目撃者が「Us Weekly」誌に語ったところによると、8月25日夜、6人以上の連邦捜査官がカリフォルニア州ロサンゼルスにあるヘイデンの自宅を訪れていたとのこと。捜査官らは「家宅捜索の令状を持っていた」と報じられている。
また郡検視局によると、ヘイデンの遺体に外傷や他殺の形跡は確認されなかった。ピープル誌などのメディアは、米連邦麻薬取締局(DEA)も捜査に関与していると報じており、当時の状況などから、薬物の過剰摂取の可能性も浮上している。
ただあくまで、死因や詳細な経緯については、引き続き調査が進められている段階。

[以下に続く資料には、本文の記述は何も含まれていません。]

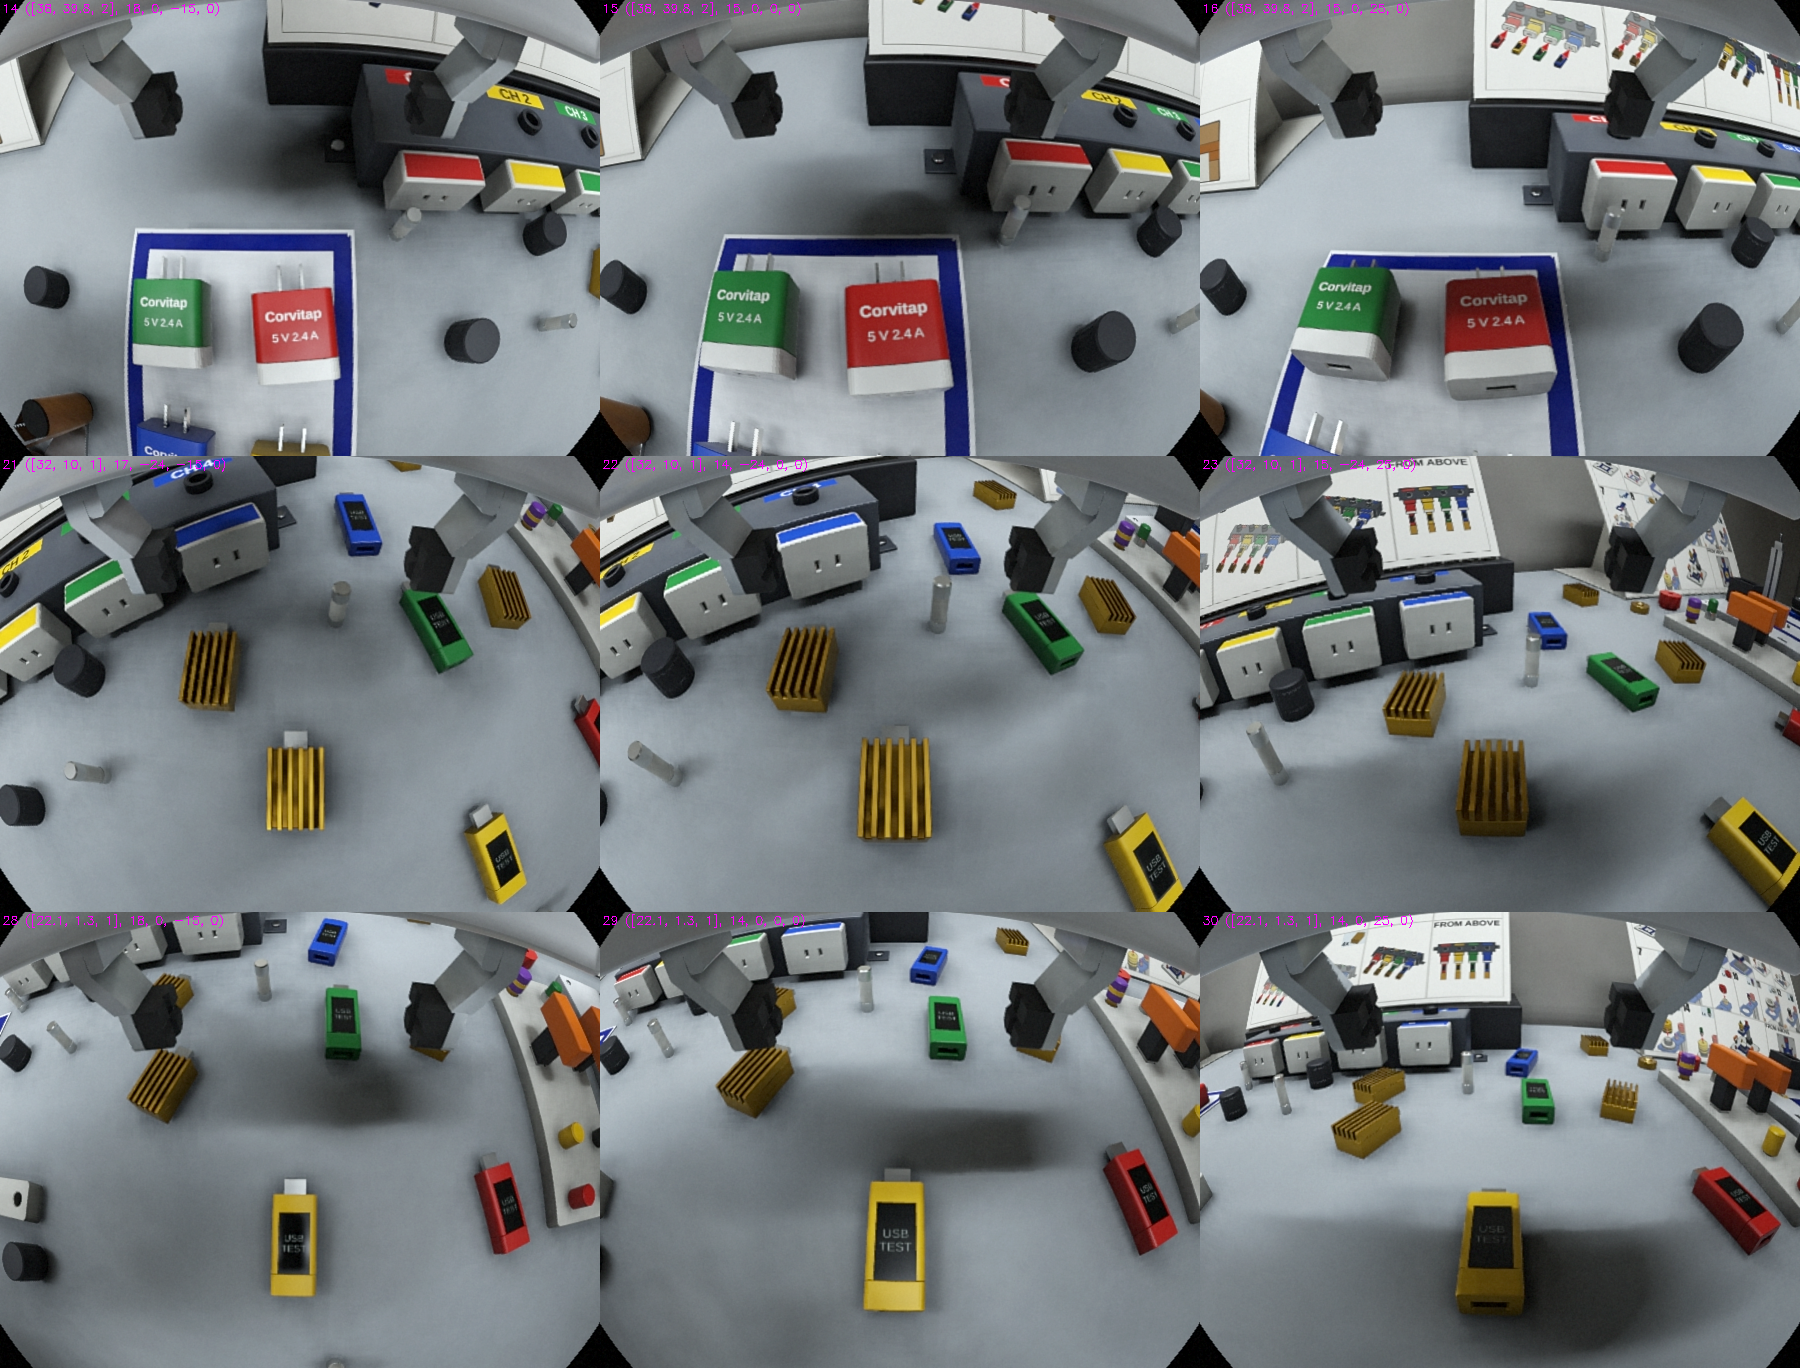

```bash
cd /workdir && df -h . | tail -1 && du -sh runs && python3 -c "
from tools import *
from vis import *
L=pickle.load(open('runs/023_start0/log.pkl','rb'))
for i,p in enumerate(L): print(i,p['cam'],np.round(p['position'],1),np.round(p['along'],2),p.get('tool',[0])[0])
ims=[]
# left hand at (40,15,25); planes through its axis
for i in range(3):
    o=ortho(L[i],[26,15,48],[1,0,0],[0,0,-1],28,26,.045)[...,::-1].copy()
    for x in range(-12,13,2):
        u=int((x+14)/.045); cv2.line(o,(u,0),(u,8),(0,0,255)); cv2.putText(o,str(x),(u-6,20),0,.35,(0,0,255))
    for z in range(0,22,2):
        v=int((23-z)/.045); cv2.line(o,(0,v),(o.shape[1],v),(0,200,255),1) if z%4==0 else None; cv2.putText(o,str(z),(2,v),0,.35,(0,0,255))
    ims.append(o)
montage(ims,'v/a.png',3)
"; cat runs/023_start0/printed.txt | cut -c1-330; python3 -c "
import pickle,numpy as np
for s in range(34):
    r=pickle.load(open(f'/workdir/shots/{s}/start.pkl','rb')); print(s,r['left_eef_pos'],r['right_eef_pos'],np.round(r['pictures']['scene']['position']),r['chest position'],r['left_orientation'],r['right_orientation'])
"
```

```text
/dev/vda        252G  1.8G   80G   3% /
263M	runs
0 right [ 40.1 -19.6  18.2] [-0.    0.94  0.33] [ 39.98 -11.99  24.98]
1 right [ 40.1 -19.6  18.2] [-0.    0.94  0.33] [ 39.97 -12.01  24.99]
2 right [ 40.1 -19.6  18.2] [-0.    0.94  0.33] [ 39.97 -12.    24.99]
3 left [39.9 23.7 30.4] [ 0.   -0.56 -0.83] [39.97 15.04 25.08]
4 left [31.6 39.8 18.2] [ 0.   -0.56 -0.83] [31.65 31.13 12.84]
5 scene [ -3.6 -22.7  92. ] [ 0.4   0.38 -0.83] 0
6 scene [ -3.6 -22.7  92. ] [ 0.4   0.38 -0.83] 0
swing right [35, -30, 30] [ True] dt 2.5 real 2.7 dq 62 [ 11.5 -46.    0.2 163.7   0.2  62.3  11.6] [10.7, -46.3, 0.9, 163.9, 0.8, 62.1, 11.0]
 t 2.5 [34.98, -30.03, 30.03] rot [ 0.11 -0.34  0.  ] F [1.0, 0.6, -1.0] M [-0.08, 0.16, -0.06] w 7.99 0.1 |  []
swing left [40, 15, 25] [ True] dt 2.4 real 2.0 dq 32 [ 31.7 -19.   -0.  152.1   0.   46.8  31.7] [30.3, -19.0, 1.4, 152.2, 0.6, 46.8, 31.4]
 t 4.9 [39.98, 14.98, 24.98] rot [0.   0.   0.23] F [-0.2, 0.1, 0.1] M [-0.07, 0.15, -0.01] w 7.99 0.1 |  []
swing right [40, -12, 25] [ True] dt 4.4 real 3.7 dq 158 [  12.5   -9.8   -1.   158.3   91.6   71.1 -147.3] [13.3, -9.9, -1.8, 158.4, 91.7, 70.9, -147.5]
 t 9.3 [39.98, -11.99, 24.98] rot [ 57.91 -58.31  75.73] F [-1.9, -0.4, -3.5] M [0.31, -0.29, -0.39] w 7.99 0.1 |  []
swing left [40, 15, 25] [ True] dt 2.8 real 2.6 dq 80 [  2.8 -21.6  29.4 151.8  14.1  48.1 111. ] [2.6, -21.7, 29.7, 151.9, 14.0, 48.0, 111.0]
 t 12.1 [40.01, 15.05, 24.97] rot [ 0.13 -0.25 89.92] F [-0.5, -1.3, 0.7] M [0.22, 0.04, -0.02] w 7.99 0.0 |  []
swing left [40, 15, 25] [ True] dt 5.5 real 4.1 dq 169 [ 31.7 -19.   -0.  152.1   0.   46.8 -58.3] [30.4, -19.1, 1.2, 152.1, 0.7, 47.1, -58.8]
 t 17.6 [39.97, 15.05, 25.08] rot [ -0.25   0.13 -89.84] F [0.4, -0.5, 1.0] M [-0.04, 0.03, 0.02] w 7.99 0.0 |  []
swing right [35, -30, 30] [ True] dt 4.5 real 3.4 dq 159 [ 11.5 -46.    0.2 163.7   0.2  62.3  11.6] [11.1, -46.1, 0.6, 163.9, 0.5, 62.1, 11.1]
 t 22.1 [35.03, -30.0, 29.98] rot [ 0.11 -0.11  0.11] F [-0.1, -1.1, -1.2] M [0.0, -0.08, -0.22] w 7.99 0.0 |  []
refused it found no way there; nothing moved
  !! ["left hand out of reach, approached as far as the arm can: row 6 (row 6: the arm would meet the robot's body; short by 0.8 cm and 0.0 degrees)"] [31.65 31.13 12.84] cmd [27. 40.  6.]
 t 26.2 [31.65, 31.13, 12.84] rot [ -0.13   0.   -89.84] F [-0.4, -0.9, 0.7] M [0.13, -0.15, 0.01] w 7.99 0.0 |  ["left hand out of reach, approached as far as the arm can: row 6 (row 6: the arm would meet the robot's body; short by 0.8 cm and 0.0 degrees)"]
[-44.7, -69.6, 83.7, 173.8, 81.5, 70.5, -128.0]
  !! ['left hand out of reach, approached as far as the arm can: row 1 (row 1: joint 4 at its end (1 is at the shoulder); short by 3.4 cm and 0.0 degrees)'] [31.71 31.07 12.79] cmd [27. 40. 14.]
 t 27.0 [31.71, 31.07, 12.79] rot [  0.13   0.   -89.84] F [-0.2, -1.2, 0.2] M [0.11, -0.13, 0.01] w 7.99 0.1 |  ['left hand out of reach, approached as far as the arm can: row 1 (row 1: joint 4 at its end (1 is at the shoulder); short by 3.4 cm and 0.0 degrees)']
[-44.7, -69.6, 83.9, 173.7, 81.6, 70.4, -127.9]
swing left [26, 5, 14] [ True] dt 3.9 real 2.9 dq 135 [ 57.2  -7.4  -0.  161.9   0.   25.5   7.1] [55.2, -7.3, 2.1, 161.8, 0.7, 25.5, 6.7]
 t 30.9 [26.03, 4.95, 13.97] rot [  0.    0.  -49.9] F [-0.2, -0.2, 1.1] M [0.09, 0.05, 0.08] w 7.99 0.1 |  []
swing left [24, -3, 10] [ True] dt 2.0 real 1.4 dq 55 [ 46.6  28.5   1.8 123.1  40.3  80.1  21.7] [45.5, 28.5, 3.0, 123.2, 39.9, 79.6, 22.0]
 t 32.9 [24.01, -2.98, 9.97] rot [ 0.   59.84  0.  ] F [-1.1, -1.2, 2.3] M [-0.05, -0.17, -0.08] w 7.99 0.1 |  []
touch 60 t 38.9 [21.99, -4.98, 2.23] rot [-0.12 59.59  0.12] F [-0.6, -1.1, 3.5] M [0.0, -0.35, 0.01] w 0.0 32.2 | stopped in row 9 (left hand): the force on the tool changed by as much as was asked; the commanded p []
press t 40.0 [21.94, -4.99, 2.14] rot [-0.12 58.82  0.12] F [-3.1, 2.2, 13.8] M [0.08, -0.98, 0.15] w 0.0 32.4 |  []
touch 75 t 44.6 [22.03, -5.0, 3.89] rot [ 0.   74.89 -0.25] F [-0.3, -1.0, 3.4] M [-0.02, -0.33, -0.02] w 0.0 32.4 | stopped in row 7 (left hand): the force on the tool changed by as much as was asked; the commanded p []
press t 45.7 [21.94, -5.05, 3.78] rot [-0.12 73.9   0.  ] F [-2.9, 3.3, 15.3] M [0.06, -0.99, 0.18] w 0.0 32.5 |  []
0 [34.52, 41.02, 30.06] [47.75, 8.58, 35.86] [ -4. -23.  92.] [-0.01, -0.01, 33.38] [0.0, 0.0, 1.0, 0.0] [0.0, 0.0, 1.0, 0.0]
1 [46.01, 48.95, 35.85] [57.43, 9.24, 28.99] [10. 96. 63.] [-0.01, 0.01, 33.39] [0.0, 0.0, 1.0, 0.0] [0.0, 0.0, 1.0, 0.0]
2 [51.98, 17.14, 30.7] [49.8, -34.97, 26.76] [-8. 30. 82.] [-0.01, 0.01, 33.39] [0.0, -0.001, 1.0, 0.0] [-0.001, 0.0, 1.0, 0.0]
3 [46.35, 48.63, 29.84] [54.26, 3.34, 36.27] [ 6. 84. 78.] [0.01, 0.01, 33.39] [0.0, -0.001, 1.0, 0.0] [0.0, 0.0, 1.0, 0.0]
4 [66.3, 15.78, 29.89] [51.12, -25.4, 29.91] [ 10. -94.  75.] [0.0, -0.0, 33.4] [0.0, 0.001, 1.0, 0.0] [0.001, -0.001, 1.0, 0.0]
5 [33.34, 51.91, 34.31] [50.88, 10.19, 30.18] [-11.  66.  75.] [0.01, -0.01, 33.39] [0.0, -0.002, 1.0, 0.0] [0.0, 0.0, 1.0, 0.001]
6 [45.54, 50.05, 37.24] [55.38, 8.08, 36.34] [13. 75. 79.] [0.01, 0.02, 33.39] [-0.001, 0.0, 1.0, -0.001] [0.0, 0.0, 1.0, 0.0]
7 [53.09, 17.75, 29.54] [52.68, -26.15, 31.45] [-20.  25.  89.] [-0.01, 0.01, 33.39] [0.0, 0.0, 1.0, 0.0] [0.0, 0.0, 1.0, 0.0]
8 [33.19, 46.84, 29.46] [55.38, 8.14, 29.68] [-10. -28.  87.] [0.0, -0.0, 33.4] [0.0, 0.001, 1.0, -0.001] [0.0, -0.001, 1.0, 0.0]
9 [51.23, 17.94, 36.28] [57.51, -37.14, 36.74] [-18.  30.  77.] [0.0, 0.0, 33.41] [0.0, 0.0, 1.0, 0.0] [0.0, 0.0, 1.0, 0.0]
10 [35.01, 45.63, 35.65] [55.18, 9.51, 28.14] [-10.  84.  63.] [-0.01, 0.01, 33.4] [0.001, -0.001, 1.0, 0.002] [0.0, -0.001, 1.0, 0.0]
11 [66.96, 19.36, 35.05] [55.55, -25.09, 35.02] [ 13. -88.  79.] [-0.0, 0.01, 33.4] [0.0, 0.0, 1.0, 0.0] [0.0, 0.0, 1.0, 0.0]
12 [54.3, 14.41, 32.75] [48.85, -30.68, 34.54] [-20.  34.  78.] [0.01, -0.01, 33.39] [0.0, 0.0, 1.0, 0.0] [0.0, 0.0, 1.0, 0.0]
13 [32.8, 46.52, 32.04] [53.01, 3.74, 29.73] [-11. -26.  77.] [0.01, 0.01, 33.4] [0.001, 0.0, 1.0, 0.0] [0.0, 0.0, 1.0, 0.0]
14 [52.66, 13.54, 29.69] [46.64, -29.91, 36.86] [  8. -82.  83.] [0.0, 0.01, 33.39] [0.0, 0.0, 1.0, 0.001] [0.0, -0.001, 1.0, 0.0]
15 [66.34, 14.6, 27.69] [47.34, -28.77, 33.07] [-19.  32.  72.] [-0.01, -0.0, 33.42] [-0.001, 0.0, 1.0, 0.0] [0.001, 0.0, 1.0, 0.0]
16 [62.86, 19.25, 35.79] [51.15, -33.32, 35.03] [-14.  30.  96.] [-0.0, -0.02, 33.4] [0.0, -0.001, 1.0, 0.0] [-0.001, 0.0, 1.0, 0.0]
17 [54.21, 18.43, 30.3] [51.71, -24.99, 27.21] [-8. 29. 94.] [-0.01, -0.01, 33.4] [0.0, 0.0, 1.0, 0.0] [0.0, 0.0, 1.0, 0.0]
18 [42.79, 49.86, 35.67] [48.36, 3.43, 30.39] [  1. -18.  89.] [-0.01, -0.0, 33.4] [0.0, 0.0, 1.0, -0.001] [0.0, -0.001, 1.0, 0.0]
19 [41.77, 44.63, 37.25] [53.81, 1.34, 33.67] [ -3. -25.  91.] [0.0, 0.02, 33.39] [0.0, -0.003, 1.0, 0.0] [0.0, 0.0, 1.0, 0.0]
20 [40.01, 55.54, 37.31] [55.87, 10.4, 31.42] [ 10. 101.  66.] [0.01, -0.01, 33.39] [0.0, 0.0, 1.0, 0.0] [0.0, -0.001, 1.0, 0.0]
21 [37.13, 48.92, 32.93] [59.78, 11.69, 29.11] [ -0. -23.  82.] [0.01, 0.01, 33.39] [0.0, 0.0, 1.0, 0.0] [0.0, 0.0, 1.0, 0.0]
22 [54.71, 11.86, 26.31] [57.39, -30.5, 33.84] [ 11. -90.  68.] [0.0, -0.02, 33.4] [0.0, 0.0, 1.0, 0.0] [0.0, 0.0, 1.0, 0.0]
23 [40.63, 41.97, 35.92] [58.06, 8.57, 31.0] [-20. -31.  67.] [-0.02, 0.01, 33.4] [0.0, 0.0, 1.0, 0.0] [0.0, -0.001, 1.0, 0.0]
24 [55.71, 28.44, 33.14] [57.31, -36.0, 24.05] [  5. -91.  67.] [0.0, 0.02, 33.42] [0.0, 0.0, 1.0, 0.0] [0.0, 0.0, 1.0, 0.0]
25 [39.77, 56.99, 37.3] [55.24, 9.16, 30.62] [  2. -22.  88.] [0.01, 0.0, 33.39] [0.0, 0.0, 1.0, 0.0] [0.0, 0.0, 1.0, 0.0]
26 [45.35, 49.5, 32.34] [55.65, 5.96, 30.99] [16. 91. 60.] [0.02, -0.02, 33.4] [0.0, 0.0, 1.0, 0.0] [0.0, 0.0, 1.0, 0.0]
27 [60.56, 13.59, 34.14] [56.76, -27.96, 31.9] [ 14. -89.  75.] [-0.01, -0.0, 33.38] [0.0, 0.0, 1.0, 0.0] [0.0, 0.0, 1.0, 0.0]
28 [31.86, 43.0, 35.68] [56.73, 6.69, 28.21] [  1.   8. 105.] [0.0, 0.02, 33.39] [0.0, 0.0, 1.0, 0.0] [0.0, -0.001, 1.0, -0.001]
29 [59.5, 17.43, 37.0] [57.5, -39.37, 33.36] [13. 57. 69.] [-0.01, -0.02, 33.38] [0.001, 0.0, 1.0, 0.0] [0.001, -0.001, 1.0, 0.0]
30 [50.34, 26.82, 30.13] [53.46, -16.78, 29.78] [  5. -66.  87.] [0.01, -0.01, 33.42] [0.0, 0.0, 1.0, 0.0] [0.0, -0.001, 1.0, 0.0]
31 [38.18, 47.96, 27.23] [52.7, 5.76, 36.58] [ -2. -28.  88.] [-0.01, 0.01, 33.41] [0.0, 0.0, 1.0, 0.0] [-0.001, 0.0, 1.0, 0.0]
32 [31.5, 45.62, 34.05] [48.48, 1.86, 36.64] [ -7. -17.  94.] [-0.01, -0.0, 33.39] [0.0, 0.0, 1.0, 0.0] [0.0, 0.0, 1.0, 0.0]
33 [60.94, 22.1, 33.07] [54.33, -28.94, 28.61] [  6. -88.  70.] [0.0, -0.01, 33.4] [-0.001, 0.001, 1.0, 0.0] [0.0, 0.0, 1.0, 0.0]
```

いまのところ、当局が現場にいたブライアンを罪に問うこともしていない。
ネット上では真偽不明の噂や憶測に基づく報道が飛び交っているが、遺族や代理人は、正確な調査結果が出るまで、過度な報道やゴシップを控えるよう呼びかけている。
母との確執、弟の死、依存症……華やかな活躍の裏で抱えていた苦悩

大ヒットドラマ『HEROES/ヒーローズ』で一躍有名になったヘイデン・パネッティーア
ヘイデンは生後8カ月でモデルとして芸能活動を開始。9歳で映画デビューを果たし、子役として活躍した。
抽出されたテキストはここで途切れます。